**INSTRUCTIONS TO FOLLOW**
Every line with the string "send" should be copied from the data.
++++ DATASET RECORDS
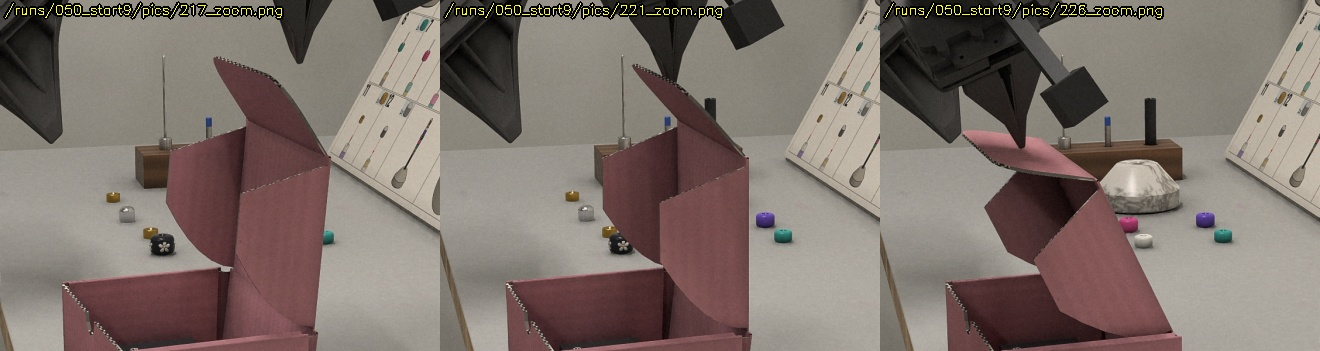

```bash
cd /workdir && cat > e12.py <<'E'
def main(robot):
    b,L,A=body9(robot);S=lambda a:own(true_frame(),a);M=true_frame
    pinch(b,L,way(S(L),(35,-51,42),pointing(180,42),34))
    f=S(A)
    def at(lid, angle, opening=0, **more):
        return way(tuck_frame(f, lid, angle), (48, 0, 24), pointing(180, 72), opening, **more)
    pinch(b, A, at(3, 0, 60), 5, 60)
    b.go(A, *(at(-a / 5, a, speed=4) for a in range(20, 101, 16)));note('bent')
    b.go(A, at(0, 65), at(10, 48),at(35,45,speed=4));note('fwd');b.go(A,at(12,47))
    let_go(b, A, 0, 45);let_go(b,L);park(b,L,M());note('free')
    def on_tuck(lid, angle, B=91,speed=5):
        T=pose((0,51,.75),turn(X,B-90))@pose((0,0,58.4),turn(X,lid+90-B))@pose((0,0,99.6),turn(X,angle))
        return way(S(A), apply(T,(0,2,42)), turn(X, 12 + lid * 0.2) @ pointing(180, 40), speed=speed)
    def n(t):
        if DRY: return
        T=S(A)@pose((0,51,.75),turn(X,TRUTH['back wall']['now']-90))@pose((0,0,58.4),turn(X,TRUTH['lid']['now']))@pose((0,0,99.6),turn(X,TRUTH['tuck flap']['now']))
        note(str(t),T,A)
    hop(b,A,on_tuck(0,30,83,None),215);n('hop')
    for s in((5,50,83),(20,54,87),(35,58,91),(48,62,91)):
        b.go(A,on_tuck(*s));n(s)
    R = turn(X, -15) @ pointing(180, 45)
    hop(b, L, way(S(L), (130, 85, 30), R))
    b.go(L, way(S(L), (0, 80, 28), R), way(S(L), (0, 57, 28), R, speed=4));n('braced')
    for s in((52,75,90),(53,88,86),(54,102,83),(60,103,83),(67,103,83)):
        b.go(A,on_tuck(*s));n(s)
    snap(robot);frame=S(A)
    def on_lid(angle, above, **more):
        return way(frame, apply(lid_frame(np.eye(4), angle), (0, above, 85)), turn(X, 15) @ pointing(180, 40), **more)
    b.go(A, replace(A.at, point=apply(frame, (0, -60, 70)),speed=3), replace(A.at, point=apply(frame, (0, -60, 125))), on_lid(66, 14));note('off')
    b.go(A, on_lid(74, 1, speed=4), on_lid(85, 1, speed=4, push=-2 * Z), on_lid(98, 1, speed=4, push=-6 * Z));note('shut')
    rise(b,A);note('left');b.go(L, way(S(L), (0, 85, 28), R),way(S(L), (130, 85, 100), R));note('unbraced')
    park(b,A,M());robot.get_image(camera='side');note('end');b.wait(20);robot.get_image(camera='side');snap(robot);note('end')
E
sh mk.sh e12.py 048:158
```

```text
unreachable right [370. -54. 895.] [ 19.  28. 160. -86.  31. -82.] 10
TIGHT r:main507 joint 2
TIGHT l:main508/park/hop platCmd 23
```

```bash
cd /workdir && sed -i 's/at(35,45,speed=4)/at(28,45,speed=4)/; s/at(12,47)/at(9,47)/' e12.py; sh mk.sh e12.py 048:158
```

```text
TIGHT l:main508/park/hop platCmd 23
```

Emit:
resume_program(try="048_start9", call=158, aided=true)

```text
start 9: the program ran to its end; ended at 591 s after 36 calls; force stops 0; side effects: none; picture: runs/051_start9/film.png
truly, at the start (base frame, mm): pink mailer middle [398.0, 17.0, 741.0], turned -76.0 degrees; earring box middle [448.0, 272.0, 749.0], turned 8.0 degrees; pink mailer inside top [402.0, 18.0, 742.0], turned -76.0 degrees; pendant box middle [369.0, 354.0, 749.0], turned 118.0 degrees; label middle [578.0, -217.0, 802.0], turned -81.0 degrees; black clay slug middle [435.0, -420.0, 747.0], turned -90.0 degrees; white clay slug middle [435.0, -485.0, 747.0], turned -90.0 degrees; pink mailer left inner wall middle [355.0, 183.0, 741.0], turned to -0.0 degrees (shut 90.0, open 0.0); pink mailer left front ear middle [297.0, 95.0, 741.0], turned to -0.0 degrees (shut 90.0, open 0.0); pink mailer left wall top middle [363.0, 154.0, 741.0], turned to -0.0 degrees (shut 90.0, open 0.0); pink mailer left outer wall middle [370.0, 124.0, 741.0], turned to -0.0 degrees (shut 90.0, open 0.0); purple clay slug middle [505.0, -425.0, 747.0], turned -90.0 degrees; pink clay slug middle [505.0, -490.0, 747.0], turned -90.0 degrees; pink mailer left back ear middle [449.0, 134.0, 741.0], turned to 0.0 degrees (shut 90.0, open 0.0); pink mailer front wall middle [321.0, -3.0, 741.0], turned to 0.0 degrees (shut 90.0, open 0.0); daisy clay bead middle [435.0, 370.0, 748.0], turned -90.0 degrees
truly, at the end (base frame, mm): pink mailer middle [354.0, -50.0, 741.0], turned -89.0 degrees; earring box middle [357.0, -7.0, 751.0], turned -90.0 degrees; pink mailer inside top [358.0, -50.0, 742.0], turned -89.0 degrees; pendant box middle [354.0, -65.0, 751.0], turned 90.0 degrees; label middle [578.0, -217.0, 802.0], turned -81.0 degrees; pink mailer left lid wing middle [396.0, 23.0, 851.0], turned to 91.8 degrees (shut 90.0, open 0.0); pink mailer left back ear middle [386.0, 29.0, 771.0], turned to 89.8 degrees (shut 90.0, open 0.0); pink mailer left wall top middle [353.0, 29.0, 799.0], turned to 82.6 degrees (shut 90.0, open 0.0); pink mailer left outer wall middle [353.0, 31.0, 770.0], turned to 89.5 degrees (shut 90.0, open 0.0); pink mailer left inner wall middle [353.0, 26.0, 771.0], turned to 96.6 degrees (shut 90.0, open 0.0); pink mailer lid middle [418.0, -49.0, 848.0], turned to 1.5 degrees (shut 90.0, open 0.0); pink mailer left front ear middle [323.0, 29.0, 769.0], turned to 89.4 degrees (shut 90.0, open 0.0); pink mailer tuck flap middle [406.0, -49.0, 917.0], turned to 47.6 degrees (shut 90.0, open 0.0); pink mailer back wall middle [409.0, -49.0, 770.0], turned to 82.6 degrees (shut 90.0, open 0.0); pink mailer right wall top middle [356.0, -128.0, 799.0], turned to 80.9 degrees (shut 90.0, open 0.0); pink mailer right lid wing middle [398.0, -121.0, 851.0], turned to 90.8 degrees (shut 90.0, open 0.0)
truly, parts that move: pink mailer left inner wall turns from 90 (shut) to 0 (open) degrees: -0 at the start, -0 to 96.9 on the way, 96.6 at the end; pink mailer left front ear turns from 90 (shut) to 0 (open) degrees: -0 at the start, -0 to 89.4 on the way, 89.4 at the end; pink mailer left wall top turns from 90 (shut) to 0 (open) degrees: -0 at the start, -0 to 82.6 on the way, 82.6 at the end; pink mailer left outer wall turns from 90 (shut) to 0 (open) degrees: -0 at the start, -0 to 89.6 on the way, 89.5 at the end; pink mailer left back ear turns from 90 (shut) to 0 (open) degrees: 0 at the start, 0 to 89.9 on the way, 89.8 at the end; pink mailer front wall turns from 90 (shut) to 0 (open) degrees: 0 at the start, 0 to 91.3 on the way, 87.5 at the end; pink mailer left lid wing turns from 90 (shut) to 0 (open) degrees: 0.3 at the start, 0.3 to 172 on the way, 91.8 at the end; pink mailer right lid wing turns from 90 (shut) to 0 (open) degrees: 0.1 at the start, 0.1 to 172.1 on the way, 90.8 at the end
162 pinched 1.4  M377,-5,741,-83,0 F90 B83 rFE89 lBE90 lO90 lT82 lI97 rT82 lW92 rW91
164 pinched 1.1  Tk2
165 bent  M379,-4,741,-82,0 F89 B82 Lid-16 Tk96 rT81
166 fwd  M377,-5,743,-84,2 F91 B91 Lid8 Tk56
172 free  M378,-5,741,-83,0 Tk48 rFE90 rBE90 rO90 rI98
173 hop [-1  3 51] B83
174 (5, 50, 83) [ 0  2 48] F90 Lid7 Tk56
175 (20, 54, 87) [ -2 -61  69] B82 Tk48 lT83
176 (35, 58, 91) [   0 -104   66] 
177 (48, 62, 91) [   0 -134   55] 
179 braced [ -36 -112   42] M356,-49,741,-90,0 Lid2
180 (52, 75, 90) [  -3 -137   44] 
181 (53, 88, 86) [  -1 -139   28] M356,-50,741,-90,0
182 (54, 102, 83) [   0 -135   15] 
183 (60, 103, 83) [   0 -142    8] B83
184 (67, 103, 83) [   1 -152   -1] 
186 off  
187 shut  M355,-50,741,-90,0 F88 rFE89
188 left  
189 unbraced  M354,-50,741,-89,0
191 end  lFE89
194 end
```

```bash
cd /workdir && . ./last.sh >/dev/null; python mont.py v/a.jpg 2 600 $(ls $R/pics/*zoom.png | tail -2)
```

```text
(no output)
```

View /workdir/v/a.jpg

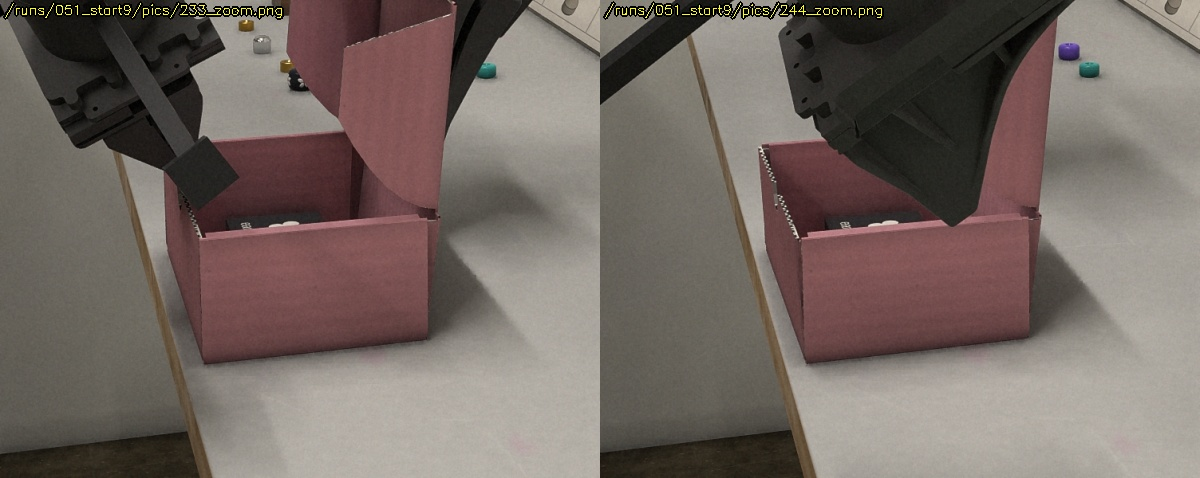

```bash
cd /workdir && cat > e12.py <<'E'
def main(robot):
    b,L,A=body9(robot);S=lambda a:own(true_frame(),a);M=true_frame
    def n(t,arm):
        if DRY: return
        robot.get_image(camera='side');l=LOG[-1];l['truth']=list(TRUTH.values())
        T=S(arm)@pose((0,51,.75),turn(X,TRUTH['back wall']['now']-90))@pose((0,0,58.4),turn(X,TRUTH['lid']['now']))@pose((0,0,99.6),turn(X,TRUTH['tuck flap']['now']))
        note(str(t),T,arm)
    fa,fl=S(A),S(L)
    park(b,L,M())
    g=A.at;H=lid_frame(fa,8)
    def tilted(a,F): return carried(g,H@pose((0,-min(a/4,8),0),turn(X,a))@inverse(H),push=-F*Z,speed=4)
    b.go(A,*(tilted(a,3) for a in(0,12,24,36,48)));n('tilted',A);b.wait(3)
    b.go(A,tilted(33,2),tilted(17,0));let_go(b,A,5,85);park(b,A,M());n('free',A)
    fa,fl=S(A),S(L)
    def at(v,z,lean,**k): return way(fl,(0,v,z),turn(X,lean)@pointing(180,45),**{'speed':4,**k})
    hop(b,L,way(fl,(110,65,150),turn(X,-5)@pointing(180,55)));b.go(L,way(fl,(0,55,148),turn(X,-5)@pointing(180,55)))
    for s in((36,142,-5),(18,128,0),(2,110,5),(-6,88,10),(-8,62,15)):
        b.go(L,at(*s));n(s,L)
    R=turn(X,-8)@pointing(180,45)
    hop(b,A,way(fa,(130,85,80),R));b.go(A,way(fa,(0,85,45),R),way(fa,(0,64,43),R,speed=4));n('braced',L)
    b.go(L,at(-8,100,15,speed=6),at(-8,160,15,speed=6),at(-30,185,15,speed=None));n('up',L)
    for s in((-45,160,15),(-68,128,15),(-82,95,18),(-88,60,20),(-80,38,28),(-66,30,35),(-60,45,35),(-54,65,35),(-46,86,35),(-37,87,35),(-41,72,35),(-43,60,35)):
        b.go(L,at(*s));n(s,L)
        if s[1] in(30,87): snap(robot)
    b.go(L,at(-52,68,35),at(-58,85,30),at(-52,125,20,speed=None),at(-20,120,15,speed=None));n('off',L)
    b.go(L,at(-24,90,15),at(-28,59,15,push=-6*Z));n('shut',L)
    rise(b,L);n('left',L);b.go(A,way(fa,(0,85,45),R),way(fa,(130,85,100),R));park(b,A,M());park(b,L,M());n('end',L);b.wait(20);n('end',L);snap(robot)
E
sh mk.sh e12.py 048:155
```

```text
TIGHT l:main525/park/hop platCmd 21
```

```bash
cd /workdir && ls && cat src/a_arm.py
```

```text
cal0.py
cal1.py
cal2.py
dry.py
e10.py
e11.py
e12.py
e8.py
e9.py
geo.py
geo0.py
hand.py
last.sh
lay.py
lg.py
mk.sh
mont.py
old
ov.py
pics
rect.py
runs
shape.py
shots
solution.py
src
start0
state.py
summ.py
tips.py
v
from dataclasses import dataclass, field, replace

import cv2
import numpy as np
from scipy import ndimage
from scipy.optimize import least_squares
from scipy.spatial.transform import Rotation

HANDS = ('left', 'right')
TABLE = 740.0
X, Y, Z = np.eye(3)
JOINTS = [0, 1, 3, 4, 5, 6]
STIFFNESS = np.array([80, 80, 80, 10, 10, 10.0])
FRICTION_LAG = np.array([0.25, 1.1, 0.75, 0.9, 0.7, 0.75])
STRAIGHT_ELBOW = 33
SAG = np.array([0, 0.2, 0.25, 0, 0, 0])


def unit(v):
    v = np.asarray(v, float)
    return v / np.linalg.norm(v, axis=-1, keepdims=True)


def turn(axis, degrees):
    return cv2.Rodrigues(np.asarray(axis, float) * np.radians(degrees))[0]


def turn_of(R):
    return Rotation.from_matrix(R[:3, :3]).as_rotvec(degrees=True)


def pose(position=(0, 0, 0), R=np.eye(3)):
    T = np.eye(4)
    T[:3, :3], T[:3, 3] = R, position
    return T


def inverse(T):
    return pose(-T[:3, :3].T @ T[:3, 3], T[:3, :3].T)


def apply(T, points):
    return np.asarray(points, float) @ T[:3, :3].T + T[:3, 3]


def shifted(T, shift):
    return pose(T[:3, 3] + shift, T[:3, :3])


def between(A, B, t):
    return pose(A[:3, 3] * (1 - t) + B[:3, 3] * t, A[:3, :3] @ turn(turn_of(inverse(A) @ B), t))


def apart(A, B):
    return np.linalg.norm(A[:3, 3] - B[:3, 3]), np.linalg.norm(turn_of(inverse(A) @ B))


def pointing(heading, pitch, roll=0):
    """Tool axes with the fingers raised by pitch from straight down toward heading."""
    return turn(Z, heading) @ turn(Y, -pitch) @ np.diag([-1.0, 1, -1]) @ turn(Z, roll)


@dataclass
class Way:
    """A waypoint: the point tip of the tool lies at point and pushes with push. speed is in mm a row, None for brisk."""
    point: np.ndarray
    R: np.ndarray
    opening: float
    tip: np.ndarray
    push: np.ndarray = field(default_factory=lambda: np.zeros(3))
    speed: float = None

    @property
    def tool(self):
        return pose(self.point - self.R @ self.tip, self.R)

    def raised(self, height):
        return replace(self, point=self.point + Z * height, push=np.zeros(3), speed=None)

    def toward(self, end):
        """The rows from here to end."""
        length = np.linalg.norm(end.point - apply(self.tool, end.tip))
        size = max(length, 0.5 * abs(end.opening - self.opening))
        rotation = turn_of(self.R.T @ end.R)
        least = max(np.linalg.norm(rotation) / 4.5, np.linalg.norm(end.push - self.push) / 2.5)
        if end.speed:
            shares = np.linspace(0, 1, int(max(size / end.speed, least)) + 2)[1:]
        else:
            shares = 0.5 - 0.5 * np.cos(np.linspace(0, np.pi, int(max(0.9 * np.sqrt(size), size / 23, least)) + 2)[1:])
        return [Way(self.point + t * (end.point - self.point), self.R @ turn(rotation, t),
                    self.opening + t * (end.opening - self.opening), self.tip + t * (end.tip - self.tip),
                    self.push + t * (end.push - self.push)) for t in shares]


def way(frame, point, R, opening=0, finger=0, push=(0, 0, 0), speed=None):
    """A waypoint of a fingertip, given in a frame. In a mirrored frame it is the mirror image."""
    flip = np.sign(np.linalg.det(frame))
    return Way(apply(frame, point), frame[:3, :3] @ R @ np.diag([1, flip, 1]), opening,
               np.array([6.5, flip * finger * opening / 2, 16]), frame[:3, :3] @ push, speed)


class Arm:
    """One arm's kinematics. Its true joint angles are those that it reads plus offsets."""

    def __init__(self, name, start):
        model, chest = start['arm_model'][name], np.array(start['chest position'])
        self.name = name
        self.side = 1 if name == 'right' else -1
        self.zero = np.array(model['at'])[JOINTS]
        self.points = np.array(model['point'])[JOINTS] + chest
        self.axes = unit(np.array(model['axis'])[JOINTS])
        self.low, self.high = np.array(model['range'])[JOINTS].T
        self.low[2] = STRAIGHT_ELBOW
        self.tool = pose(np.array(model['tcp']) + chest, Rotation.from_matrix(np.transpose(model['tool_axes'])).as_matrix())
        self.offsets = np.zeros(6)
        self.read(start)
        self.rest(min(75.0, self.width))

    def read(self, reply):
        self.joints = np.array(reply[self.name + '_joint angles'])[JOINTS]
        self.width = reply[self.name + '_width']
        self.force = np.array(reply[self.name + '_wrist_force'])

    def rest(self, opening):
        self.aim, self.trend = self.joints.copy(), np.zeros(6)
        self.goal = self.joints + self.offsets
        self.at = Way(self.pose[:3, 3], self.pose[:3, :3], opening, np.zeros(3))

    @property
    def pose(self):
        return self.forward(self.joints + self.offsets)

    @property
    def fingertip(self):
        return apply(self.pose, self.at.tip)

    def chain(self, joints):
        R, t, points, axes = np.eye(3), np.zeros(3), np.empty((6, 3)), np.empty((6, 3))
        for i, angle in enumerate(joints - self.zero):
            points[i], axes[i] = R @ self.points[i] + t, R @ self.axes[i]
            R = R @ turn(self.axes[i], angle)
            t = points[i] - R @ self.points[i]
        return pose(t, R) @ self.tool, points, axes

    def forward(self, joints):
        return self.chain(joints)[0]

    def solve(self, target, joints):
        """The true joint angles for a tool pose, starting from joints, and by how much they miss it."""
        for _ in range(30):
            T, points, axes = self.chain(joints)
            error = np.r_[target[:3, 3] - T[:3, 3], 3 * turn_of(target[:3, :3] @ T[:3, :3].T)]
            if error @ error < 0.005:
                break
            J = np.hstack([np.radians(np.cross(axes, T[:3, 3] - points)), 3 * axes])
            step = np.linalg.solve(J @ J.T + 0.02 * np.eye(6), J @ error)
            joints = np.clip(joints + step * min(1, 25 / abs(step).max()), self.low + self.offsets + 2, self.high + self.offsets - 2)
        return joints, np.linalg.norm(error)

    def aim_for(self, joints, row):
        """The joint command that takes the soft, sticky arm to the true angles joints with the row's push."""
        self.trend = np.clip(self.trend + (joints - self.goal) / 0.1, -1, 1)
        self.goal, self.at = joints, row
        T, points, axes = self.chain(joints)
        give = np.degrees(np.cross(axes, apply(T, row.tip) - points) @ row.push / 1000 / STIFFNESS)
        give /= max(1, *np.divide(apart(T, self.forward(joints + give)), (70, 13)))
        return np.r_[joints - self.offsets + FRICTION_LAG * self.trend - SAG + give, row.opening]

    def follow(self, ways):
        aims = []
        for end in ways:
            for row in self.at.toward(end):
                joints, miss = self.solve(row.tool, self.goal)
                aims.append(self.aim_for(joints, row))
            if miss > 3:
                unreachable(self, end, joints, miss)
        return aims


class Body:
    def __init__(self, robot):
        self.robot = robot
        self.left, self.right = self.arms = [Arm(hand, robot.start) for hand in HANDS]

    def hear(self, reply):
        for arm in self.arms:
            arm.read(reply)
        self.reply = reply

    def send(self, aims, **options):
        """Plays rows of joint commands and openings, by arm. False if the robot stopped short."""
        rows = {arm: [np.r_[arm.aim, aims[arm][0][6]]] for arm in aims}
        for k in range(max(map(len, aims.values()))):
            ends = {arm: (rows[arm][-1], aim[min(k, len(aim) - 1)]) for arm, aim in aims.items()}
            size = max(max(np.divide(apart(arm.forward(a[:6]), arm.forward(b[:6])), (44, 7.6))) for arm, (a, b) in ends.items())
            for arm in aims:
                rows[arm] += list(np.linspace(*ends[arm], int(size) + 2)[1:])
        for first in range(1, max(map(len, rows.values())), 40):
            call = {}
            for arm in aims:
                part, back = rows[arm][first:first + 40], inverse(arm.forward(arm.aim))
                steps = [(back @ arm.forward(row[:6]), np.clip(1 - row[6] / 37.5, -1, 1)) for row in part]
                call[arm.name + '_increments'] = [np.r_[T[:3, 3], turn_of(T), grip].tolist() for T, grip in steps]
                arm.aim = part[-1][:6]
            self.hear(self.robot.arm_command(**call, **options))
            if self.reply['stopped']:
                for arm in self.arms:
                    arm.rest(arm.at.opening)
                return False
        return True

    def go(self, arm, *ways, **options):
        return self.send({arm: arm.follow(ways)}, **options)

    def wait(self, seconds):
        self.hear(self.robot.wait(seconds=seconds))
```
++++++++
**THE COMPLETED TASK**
    def send(self, aims, **options):
        return self.send({arm: arm.follow(ways)}, **options)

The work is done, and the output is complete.